Quand la construction va, tout va, dit-on. Minée par la crise, la baisse des investissements privés et l’endettement, l’industrie du bâtiment est en récession depuis deux ans. Les observateurs craignent que ce ralentissement ait des effets en cascade sur l’économie.

En l’espace de trois ans, la situation s’est considérablement dégradée dans la construction. En 2009, au début de la crise, le secteur était dynamique enregistrant une croissance soutenue de 5,9 %. En 2010, la croissance est descendue à 4,3 %. Puis, cela a été la dégringolade. 2011 et 2012 seront des années sombres pour l’industrie qui enregistrera une décroissance de 2 % et 2,9 % respectivement.

2013 ne s’annonce guère mieux. Les dernières prévisions de Statistics Mauritius font état d’une baisse de 2 % pour cette année.

Hormis cette baisse de croissance, le secteur de la construction se trouve également confronté à un sérieux problème d’endettement. En un an, le crédit alloué à ce secteur a gonflé de 23,4 %. A fin 2012, le crédit à la construction s’élevait à Rs 67,6 milliards contre Rs 54,8 milliards à fin 2011. La construction se positionne comme l’industrie la plus endettée actuellement devant l’industrie touristique. Au fait, celle-ci, qu’on dit lourdement endettée (Rs 44,8 milliards), n’a vu son endettement augmenter que de 4,1 % en un an.

Pour Vikramsing Bhujun, Managing Director de Prodesign – une firme de conseil en génie civil –, la construction opère naturellement par endettement. « C’est le mécanisme même de la construction. Par exemple, le client avance 10 %, mais l’entrepreneur doit trouver davantage au niveau de ses propres fonds pour injecter dans le projet et ce cash-flow doit être soutenu par l’emprunt bancaire », observe-t-il.

Crédit : appel aux banques

Toutefois, il reconnaît que le niveau de crédit est élevé, car les opérateurs ont dû emprunter pour soutenir l’expansion soudaine du secteur dans les années 2000. Les banques doivent continuer à jouer le jeu en débloquant du crédit en faveur des entrepreneurs, soutient-il. Gilbert Espitalier-Noël, Chief Executive Officer d’ENL Property, est du même avis. « Il serait dangereux pour l’économie que subitement les banques bloquent tous les crédits à ce secteur. Elles doivent rester prudentes, mais il ne faut pas généraliser et chaque projet doit être considéré selon son propre mérite », insiste-t-il.

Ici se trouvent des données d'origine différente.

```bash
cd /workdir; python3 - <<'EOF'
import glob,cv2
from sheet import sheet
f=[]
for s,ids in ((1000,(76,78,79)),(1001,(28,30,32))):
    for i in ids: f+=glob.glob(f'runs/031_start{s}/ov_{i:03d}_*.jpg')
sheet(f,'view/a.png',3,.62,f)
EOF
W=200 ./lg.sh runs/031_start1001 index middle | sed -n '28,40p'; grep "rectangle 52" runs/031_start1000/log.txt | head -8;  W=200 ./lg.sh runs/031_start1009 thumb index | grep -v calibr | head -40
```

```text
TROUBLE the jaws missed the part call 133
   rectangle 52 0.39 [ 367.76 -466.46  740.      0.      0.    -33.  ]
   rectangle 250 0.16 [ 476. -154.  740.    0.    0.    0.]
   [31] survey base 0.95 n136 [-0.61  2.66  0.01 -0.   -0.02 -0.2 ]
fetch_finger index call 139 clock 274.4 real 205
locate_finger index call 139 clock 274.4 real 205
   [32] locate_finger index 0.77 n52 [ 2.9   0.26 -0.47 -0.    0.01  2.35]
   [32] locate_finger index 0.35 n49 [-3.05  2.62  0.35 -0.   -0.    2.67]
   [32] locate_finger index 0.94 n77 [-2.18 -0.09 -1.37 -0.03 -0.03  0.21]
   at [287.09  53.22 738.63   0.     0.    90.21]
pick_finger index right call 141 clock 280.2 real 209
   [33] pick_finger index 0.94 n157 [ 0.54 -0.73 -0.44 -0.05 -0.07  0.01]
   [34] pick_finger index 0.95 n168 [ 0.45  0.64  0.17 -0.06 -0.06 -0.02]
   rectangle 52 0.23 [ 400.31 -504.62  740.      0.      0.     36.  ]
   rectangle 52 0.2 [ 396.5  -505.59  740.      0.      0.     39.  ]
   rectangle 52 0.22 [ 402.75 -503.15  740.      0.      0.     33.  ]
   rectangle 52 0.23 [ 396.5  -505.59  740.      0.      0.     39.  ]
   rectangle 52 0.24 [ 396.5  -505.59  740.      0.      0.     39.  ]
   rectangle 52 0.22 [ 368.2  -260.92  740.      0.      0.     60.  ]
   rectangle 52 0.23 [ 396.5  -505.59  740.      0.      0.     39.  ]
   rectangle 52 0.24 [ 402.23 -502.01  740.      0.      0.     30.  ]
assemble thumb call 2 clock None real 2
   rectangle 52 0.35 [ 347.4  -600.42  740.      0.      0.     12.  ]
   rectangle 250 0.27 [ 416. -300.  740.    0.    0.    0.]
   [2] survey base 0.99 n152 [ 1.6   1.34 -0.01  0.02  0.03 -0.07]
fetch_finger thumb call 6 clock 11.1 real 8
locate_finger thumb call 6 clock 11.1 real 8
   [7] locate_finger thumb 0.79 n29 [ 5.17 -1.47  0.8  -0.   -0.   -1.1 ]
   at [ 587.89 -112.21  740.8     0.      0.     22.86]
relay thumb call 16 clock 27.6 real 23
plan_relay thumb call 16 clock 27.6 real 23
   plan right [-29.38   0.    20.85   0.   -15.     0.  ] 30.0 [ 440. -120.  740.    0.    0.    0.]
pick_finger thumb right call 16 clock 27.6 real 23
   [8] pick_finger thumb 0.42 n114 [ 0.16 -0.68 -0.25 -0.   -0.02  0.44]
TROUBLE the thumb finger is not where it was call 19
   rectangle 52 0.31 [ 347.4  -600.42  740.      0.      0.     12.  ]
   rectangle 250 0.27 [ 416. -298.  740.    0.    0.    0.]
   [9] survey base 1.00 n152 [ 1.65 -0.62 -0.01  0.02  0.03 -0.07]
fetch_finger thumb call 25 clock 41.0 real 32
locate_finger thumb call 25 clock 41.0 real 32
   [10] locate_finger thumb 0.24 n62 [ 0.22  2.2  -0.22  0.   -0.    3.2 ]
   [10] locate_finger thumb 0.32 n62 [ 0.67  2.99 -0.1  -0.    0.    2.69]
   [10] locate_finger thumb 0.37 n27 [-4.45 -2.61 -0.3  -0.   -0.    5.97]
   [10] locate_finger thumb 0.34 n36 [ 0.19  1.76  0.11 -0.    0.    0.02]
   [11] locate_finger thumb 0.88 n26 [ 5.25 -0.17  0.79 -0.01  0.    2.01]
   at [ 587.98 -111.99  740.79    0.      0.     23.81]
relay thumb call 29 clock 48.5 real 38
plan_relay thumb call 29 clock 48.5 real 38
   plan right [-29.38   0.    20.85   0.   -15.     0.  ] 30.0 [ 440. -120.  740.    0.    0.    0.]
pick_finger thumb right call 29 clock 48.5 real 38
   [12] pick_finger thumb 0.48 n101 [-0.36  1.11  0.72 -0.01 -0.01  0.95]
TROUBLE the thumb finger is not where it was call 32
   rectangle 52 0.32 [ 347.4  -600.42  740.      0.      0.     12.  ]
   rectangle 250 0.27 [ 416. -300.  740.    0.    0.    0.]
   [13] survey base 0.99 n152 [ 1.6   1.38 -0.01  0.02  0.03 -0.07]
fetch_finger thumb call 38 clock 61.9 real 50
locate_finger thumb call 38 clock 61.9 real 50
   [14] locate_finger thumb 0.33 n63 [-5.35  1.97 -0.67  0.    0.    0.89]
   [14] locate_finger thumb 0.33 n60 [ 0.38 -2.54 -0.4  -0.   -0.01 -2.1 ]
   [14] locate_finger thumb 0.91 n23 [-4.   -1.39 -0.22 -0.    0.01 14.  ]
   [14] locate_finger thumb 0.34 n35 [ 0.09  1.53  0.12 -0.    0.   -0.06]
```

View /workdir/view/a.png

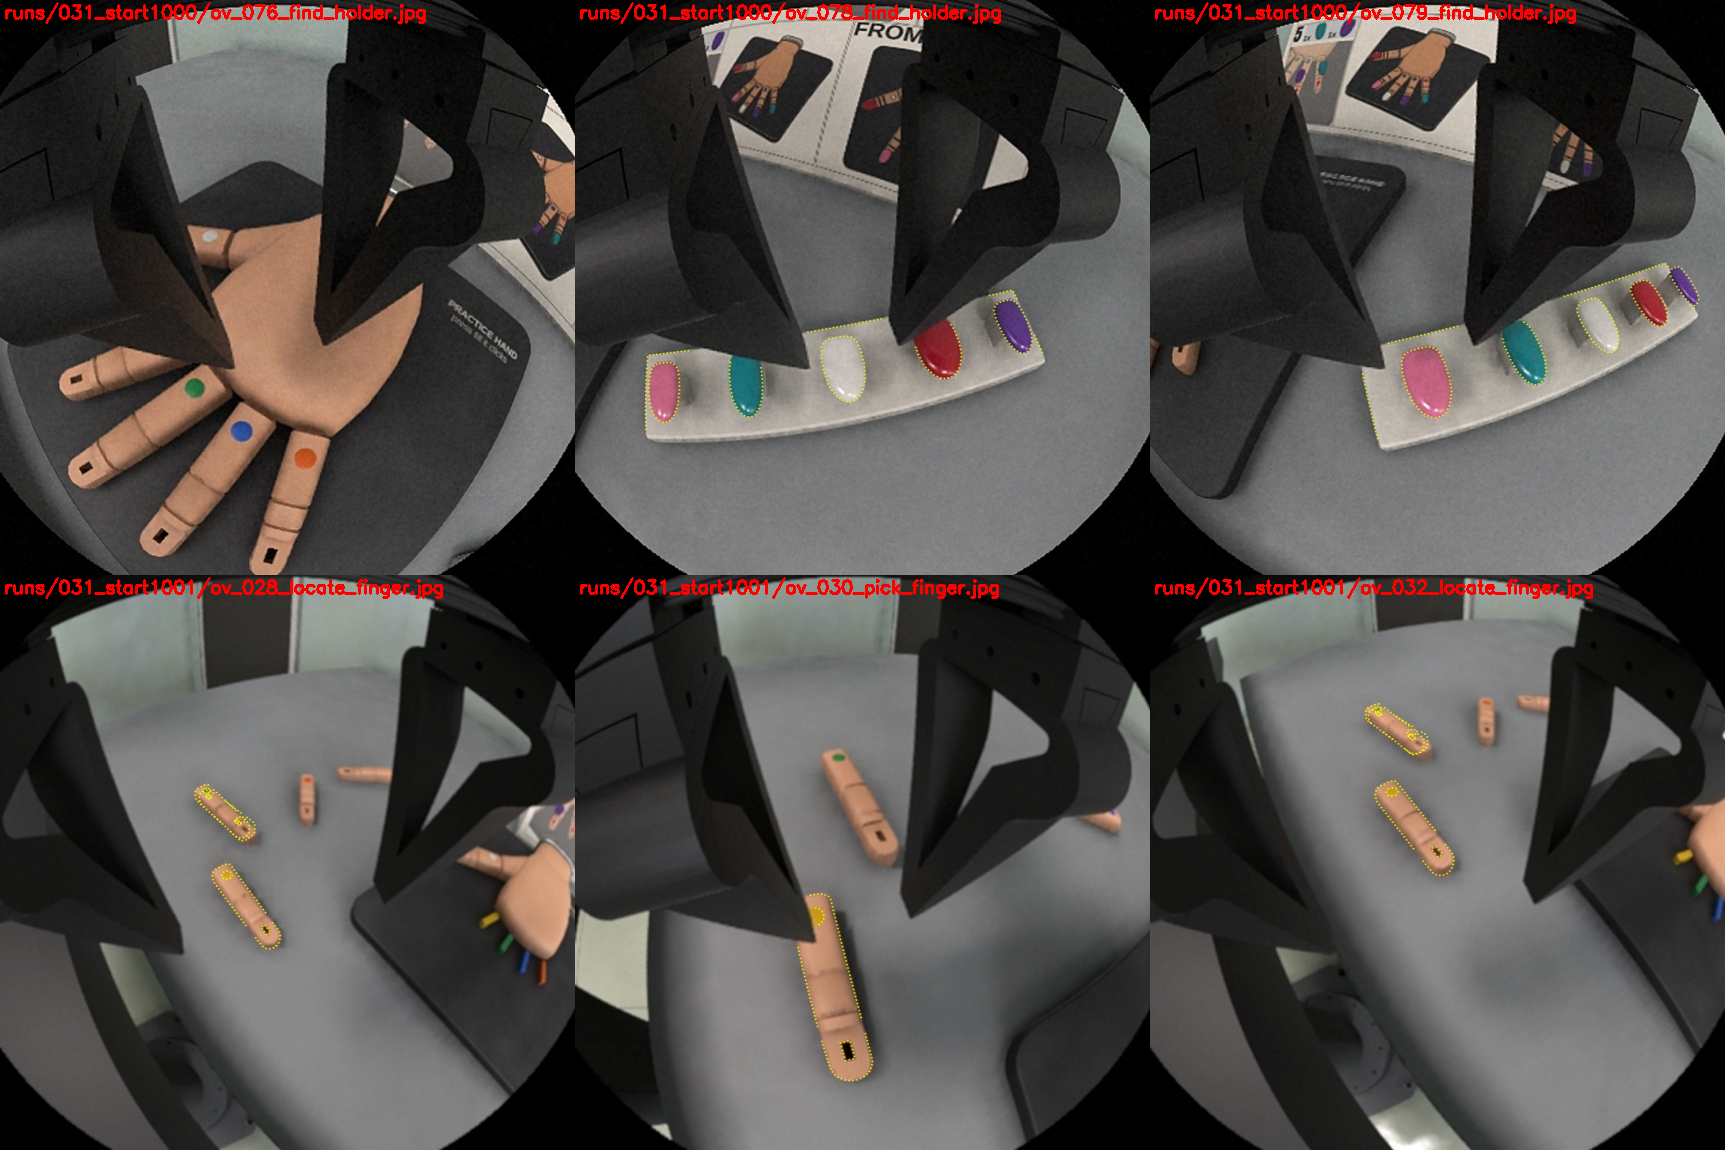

Comment en est-on arrivé à cette situation aujourd’hui ? Vers le milieu des années 2000, il y a eu un boom dans le domaine de la construction, mais en 2010-2011, le marché s’est stabilisé. « Pendant le boom, les opérateurs ont recruté, investi, agrandi leurs bureaux et contracté des prêts. Ils ont agi par rapport à la demande présente, sans tenir compte du long terme. Aujourd’hui, avec le ralentissement dans l’industrie, ils sont nombreux à se retrouver en difficulté », constate Vikramsing Bhujun. Ce qui s’est passé en 2012 est inquiétant, selon lui, parce que le marché a clairement baissé. Durant le deuxième semestre de 2012, les compagnies de construction ont décroché plusieurs chantiers, mais ceux-ci ont été alloués il y a deux ou trois ans de cela. « Par contre, pour cette année, je peux vous confirmer que beaucoup de grands entrepreneurs n’ont pas de commandes. Et ce phénomène concerne non seulement les entrepreneurs, mais aussi les consultants, les ingénieurs et les architectes », poursuit-il.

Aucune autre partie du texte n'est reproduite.